The last highly dramatic move in recent decades came in 1983, when Speaker Thomas McGee fired his popular majority leader, George Keverian, who led a rules reform revolt that resulted in McGee’s ouster more than a year later.

According to senior House leadership sources, DeLeo forced Murphy’s removal from the leadership team after he was convinced that Murphy had told fellow lawmakers that the ongoing federal investigation into the state Probation Department could topple the speaker and other top legislative leaders.

Murphy has made no secret of his desire to be elected the next speaker.

DeLeo filled Murphy’s whip position yesterday with veteran state Representative Byron Rushing, a South End Democrat who has been serving as a floor division chairman, a post with few duties. DeLeo gave Rushing’s job to Representative Michael J. Moran, his Election Committee chairman. Moran won praise for his work in the legislative and congressional redistricting process.

The promotion will double the $7,500 stipend Moran now receives as committee chairman.

Immediately following yesterday’s caucus, Murphy, who was third in line in the House leadership, denied to reporters that he had been disloyal or ever suggested that DeLeo would be swept in the federal probe.

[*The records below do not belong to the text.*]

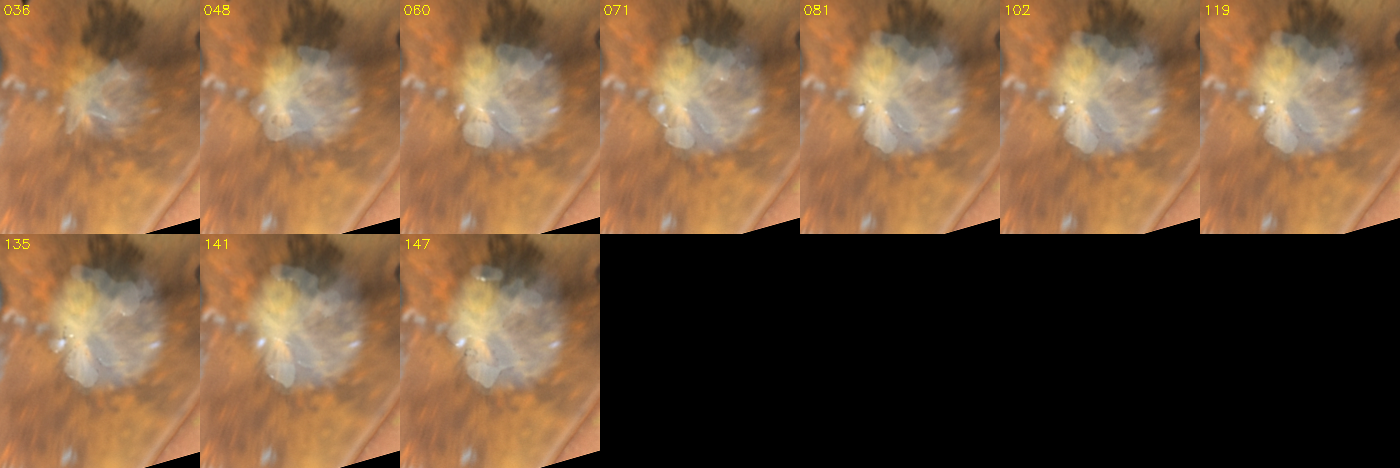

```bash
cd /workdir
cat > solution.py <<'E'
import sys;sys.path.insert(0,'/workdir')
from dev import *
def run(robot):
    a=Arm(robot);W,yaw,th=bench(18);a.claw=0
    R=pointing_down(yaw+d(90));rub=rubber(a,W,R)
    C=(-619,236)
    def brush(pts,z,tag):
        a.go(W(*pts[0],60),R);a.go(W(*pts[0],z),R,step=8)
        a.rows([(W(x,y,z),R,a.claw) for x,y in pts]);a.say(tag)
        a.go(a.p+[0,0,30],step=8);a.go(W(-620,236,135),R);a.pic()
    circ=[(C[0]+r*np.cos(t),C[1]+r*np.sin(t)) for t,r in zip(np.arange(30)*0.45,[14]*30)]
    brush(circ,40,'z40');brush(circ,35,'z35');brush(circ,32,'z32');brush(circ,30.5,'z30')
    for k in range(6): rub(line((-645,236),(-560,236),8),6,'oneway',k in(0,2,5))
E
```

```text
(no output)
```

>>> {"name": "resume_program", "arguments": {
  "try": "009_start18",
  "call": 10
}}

“I have never suggested Bob DeLeo would be indicted,’’ he said.

There is no evidence DeLeo is the focus of the Probation Department investigation, which has stemmed from a series of articles by the Globe Spotlight Team detailing how the department gave patronage jobs to people sponsored by legislators while the House and Senate leadership increased budget and staffing of the department.

As he emerged from the caucus, DeLeo offered little insight into why he made the move, other than to say he wanted to create the best team as the House prepared for the 2012 session that opens in January.

He brushed aside the question of whether he had forced Murphy out because his majority whip had been disloyal.

“I am not going to get into the reason why,’’ he said.